Out with the old and in with the new. We mentioned how structures are changing across industries, and that isn’t for nothing. If structures are changing across the board, it means that the traditional structures being left behind are outdated, and simply dead weight in a modern business.

Carry that same energy in your hiring philosophy. Are you looking for a new whatever because that position is vacant, or because you need one? Don’t forget, hiring takes time and it takes training, and both of those take money. Start seriously considering why the positions you have exist, and which positions really need to be filled. By better solidifying what you need and who you’re looking for, it’ll also be easier to get a feel for the profile needed in that position.

Hire internally

It won’t always be possible, but whenever you can, try hiring internally. Admittedly, this principle is nothing new, but it’s one that has stayed relevant for a reason.

Hiring, in any fashion, costs money. Hiring costs more money, however, when it’s external. Not only does it cost money to search for suitable candidates and to market the position, but onboarding and training also take much longer for somebody that isn’t already familiar with the company culture—naturally.

Hiring internally solves these pains. An employee offered a promotion or a transfer is already familiar with the company, is likely already familiar with the team to some capacity, and will be much quicker to perform at full capacity than an external hire. Not only this, but internal hiring shows your employees that they aren’t just replaceable names on a payroll, their time and effort in the company matters and is taken into account. This is good for team morale and internal company culture, and ultimately fosters a better workplace environment.

Hire for Character

Another thing to take into account, and something that is much easier to do when hiring internally, is to hire for character. Many of us already know: credentials aren’t everything. Especially if you’re trying to build a dream team, what good is hiring the world’s best marketing expert if they refuse to work with the rest of the team?

When hiring internally, this is a simpler thing to take into consideration. Chances are you are already familiar with this person’s behavior and personality, you already know how they get along with other team members, so you aren’t making too much of a gamble on team chemistry down the road. It’s trickier for external hires, but it’s still important. Trying to hire for character instead of having to discipline, emergency team build, or fire and rehire later is much better for a healthy collaborative environment.

Let Your Team Do What They Do

Once you’ve built your dream team, don’t forget why you hired them in the first place. They know what they’re doing! You won’t hire a painter to create a portrait for you and then tell them how to handle their paintbrush—this is the same idea. A great team with great collaboration needs some freedom and autonomy to do what they do organically. Keeping them tied down with orders and unnecessary red tape is just wasting their talent (and your hiring campaigns).
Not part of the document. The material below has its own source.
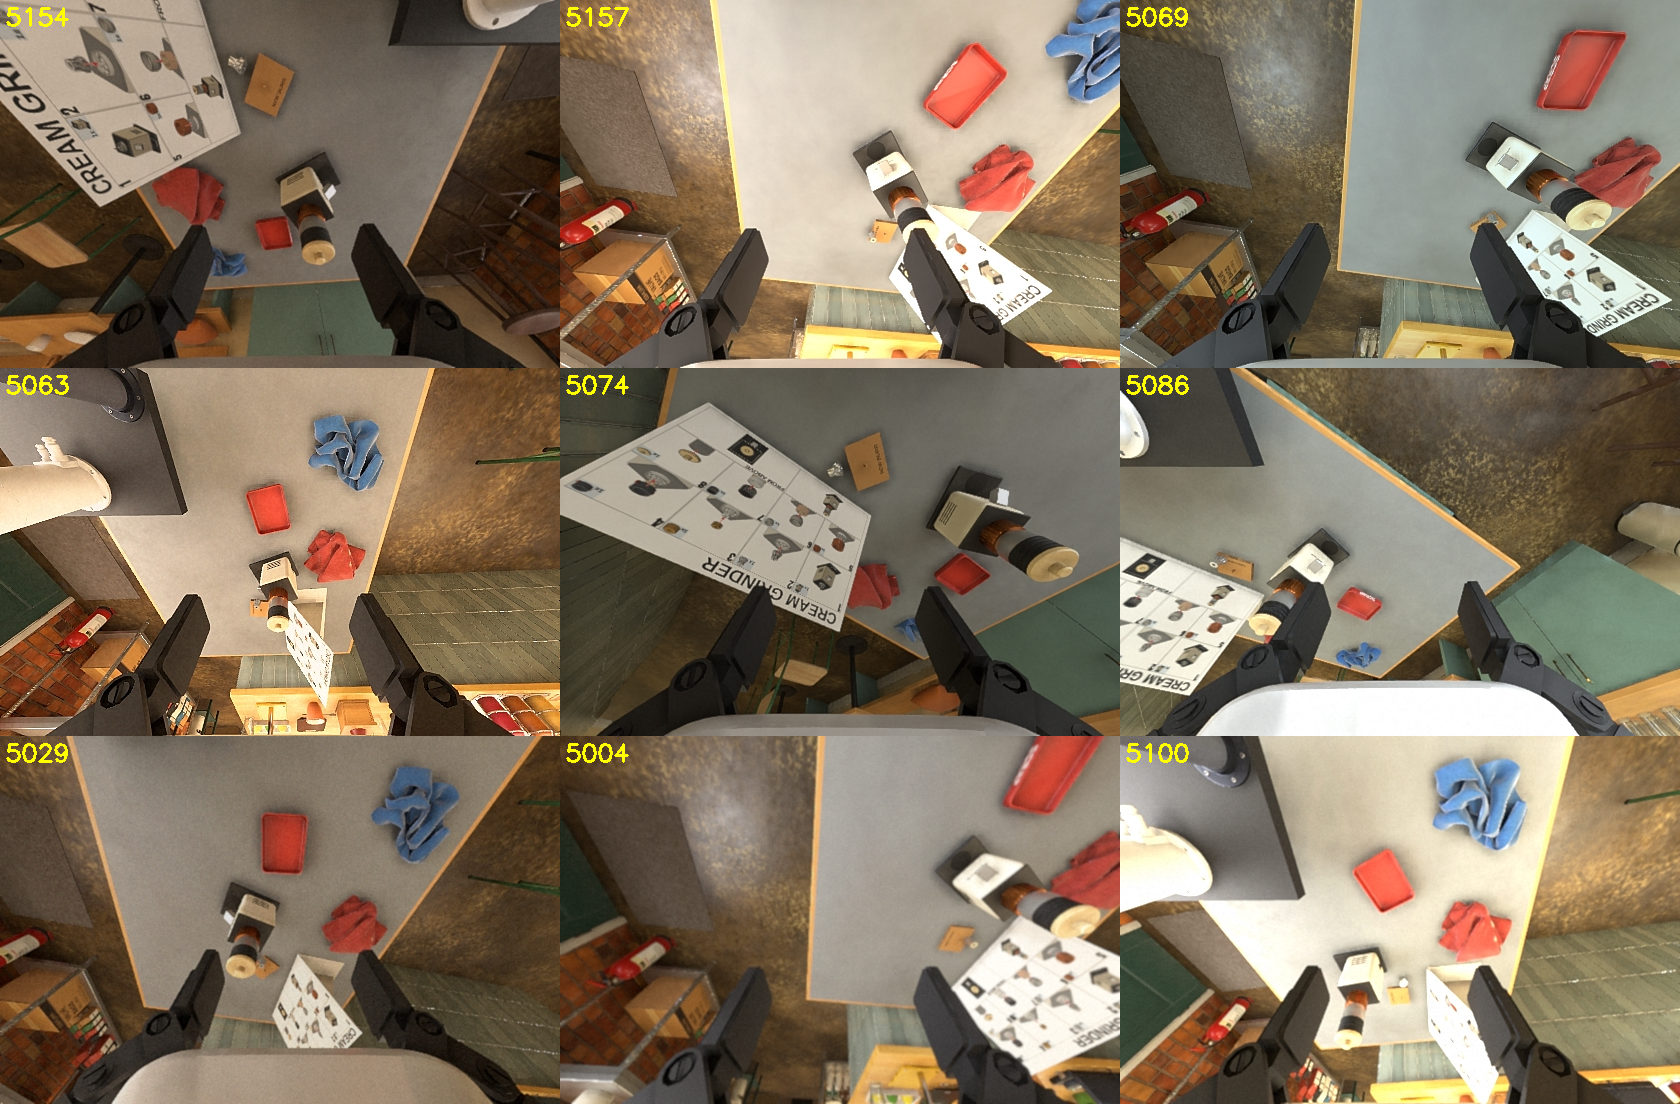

In an important way, this follows the philosophy of servant leadership. After building the perfect team, your role as a leader is less about barking orders and more about enabling and empowering each team member to be able to perform the best that they can. If you invest in your team, they will invest in their work, and that will come up in the metrics. It’s in the name after all—what is building a dream team if not thinking about the people first?

Living Pono is dedicated to communicating business management concepts with Hawaiian values. Founded by Kevin May,  an established and successful leader and mentor, Living Pono is your destination to learn about how to live your life righteously and how that can have positive effects in your career. If you have any questions, please leave a comment below or contact us here. Also, join our mailing list below, so you can be alerted when a new article is released.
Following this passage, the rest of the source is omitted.